What are Pure & View functions

Solidity functions have function modifiers which execute at the start of each function call. You are already familiar with visibility modifiers such as public and private, which determine who gets to invoke these functions.

Similarly, pure and view are built-in state modifiers. They “promise” how functions will interact with data on Ethereum blockchain, i.e. the state.

In order of increasing state permissions:

  • pure: promises functions that will neither read from nor modify the state. Note: Pure replaces constant in more recent compilers.
  • view: promises functions that will only read, but not modify the state
  • default: [no modifier] promises functions that will read and modify the the state

In theory, you should follow modifier best practices (see below):

Security warning: in earlier compiler versions, it allows and doesn’t give warnings when the function betrays their modifier promise. So a pure function can break its promise and modify function state, without any warning.

It’s important to treat these data modifiers as promises on data mutability, rather than guarantees.

What are Interfaces

Interfaces allow different contract classes to talk to each other.

Think of interfaces as an ABI (or API) declaration that forces contracts to all communicate in the same language/data structure. But interfaces do not prescribe the logic inside the functions, leaving the developer to implement his own business layer.

Contract Interfaces specifies the WHAT but not the HOW

Developers typically use interfaces:

  • To design contracts: by generating a working ABI first, before implementing the actual contract.
  • For token contracts: by declaring a shared language, so different contracts can use these tokens to handle their business logic.
  • Not used: some developer want to scrap interfaces altogether, in favor of abstract classes*.

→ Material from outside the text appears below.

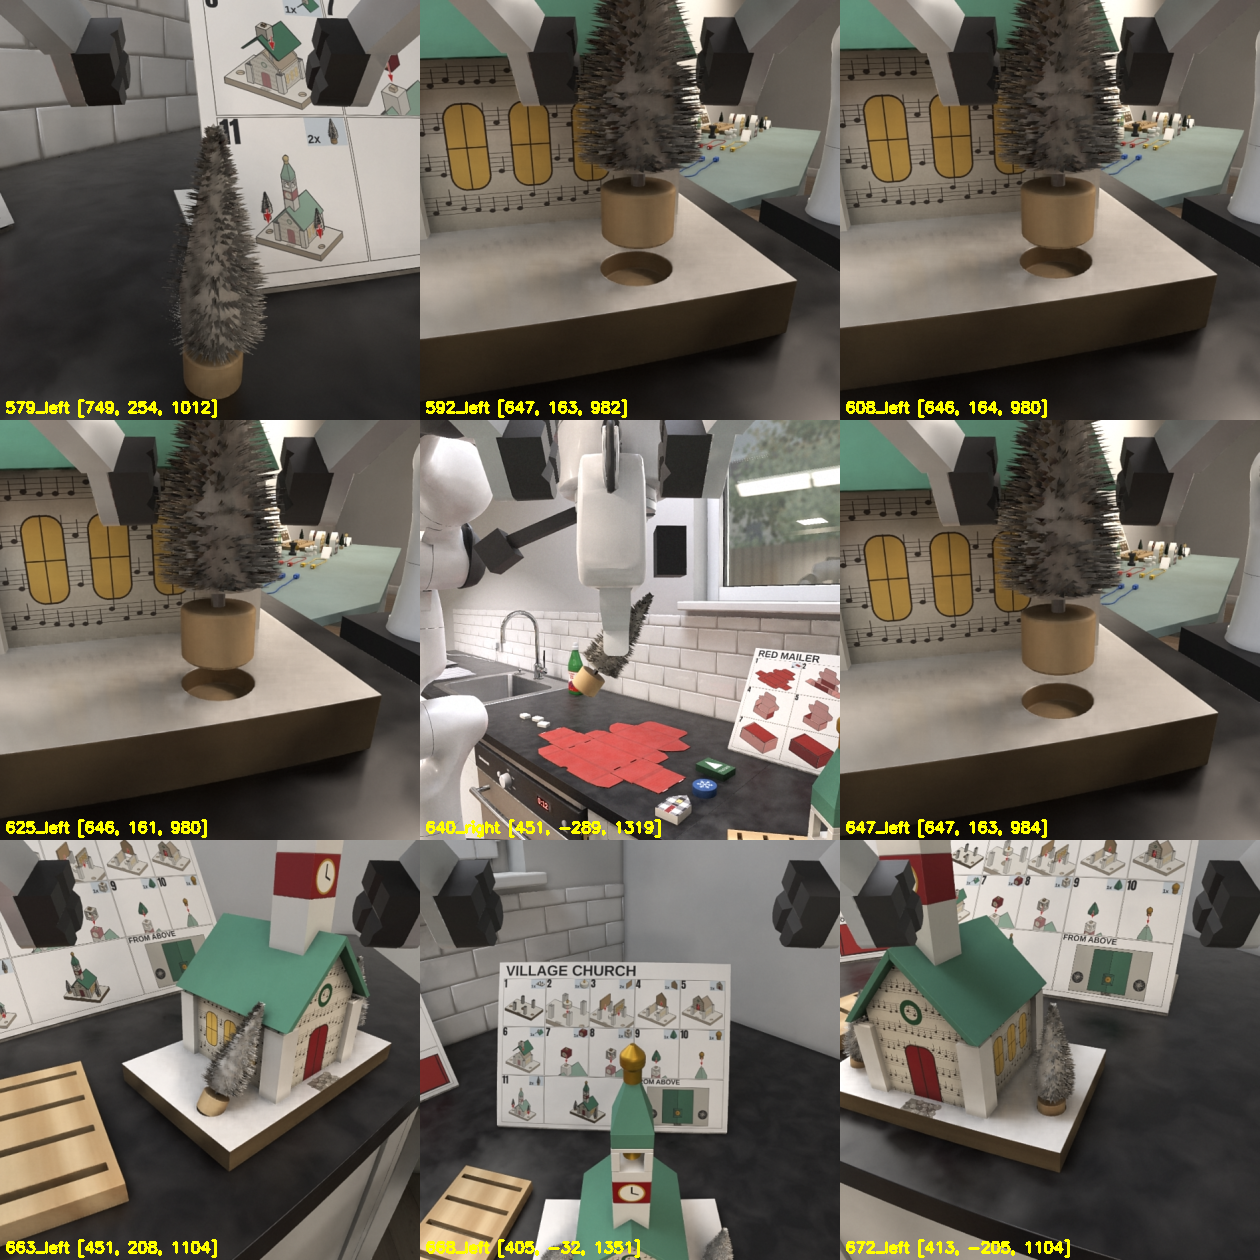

*Note: Abstract classes share similar security vulnerabilities with interfaces. In abstract contracts some functions are already programmed, but can be easily overridden.

Detailed Walkthrough

To pass this level, we have to make this check first return true and then return false within a single goTo() function call:

// 1st check has to return false
if (! building.isLastFloor(_floor)) {
floor = _floor;
// 2nd check has to return true
top = building.isLastFloor(floor); //winning statement
}

Notice Elevator.sol never implemented the isLastFloor() function from the Building interface.

This means we can create a malicious contract called Building that implements this function. Then, if we invoke goto() from the malicious contract, our version of the isLastFloor function will be used in the context of our level’s Elevator.sol instance!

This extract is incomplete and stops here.